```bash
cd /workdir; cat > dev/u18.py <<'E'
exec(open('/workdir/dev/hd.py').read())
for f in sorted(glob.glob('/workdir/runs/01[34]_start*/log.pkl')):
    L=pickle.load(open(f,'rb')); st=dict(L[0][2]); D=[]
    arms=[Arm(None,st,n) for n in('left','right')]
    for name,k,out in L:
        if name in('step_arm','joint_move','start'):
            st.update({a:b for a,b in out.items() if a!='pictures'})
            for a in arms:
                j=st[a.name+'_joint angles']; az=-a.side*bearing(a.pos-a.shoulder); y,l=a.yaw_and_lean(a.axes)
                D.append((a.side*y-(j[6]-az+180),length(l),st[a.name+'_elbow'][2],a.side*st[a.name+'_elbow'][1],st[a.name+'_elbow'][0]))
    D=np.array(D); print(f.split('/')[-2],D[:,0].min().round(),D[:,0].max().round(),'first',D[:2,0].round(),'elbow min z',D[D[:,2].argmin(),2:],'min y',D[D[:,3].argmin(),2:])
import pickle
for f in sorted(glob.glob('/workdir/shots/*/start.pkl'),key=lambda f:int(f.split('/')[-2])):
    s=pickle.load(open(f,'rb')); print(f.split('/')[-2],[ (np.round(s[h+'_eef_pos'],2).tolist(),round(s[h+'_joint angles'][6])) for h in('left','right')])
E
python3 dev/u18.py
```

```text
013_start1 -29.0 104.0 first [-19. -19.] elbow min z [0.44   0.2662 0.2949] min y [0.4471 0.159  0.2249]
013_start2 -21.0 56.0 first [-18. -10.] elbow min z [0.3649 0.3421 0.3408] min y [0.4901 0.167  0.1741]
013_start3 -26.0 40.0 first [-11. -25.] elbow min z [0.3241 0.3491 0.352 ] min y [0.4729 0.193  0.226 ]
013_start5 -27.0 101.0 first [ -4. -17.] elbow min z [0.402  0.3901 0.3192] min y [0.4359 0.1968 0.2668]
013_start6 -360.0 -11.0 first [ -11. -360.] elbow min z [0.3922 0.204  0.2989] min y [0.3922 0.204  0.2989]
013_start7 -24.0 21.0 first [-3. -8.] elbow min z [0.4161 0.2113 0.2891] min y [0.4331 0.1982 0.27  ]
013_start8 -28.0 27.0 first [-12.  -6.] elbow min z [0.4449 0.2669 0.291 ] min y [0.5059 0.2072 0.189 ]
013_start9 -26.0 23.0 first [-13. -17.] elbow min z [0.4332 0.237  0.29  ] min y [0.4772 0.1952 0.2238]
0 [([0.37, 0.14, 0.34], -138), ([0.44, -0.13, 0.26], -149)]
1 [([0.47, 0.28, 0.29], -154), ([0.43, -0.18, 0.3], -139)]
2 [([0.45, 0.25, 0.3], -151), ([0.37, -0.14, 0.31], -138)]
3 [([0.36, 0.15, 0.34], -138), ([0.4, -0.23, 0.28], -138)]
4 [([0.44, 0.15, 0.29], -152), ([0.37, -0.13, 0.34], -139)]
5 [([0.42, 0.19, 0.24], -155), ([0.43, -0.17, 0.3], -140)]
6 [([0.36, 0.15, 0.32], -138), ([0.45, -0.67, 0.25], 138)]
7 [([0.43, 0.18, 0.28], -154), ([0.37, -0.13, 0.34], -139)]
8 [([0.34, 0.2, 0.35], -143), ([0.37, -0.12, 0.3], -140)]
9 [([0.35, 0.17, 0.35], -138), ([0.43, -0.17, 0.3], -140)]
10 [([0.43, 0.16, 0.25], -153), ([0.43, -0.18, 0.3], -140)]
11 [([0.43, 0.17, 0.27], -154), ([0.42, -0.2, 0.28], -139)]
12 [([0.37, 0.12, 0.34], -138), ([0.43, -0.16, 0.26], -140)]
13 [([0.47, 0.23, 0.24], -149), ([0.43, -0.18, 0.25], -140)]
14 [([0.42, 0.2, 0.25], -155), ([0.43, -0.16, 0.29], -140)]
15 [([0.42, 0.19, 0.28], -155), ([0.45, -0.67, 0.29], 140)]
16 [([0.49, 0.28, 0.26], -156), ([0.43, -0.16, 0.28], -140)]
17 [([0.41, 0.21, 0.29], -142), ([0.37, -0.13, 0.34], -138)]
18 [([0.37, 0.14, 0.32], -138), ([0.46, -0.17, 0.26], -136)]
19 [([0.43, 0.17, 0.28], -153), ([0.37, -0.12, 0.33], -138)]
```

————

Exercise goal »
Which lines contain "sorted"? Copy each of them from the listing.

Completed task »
for f in sorted(glob.glob('/workdir/runs/01[34]_start*/log.pkl')):
for f in sorted(glob.glob('/workdir/shots/*/start.pkl'),key=lambda f:int(f.split('/')[-2])):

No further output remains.